Blue Bloods Fans Have A Morbid Idea To Save The Series

So the scuttlebutt is that "Blue Bloods" might need to make some cuts if it wants to see a Season 14 — It hasn't been canceled, to the best of anyone's knowledge, but it will likely have to dig deep and shave that budget if it wants to keep its blood, which is blue, pumping. 

Over on the r/BlueBloods forum, devotees of the Reagan family of law enforcement officers are having a hard discussion about finances. The assertion: "The show has to make cuts to get season 14," according to original poster u/xforce4life. The solution, at least in part, offered by u/SimonMendelssohn: "Gramps could pass away."

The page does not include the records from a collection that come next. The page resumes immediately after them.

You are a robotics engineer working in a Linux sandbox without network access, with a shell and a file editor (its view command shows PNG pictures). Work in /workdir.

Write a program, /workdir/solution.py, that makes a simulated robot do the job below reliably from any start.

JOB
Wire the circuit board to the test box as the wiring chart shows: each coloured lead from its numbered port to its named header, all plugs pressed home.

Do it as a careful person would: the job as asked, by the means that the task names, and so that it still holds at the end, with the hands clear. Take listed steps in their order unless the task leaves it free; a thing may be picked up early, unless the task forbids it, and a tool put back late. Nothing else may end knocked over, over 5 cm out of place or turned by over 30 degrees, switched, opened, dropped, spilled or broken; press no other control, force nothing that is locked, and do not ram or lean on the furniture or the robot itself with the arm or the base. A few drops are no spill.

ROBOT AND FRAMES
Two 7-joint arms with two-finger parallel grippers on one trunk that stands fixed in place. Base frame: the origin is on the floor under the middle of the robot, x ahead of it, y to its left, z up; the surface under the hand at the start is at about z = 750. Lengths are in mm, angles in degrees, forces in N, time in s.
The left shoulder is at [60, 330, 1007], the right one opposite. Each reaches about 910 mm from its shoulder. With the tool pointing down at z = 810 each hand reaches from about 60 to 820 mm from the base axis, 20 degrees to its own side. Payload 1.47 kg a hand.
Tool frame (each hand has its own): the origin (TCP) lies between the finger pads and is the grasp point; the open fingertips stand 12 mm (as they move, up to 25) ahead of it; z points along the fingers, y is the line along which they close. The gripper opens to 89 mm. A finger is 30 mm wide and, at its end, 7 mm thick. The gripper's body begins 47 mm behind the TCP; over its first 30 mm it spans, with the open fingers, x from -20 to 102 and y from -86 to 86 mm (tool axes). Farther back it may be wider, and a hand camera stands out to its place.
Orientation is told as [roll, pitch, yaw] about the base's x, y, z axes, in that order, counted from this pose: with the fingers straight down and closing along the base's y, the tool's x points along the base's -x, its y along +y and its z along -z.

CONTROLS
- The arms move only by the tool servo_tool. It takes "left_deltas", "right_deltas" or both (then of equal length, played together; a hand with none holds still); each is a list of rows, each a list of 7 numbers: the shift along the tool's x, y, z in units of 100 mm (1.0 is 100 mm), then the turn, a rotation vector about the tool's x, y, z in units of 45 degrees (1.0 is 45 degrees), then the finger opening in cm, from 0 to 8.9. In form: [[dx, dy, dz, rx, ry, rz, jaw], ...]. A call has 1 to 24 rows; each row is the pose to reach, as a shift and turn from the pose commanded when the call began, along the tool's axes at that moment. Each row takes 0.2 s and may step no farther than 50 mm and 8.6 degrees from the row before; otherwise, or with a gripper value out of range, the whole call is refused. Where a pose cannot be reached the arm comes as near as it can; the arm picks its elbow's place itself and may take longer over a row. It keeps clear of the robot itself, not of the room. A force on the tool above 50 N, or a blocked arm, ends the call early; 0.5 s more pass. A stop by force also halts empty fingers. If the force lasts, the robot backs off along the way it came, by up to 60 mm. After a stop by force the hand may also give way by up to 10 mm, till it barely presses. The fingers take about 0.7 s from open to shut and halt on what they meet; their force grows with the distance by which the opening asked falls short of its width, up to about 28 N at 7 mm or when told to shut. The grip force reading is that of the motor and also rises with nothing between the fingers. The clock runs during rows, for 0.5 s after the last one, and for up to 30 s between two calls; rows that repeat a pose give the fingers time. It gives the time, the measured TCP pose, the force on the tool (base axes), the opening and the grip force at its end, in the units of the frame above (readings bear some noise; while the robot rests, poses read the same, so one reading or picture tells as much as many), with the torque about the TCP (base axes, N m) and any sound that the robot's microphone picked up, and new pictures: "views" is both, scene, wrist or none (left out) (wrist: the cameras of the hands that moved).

Speculative? Certainly. Does it make an iota of difference in the way that decisions will be made for the hit CBS drama's upcoming 14th season? It does not. Does it border on career blood sport, hanging out on forums and dropping conjecture regarding which octogenarian actors should lose their paychecks, benefits, and sense of professional purpose? Maybe. Perhaps a nicer way to think about it is as some sort of fantasy football, but for SAG-AFTRA members. The point is, if they had it their way, some viewers would rather prune some of the older branches of the Reagan family tree.

Blue Bloods fans are pulling the plug on Pop

The list of Reddit contributors who want to see Henry "Pop" Reagan (Len Cariou) shuffling off his mortal coil? It doesn't end with the folks listed above. There's also u/CAShark-7, who boldly stated, "I do think it is time for grandpa to pass away. I will be sorry to see him go, but in the real world his cancer would be affecting him by now."

The character of former New York City police commissioner Henry Reagan has been an intrinsic aspect of the Reagan family dynamic since the first episode of "Blue Bloods." Presenting an old-world, several-generations-removed perspective on modern law enforcement and a consistently conservative point of view, his exit would leave big shoes to fill. Still, time is an unforgiving mistress, and actors don't tend to get less expensive after more than a decade on the same show. Maybe it really is time to drive Pop to the grandpa farm upstate, where there's plenty of room to run and nobody ever points out the more problematic aspects of John Wayne.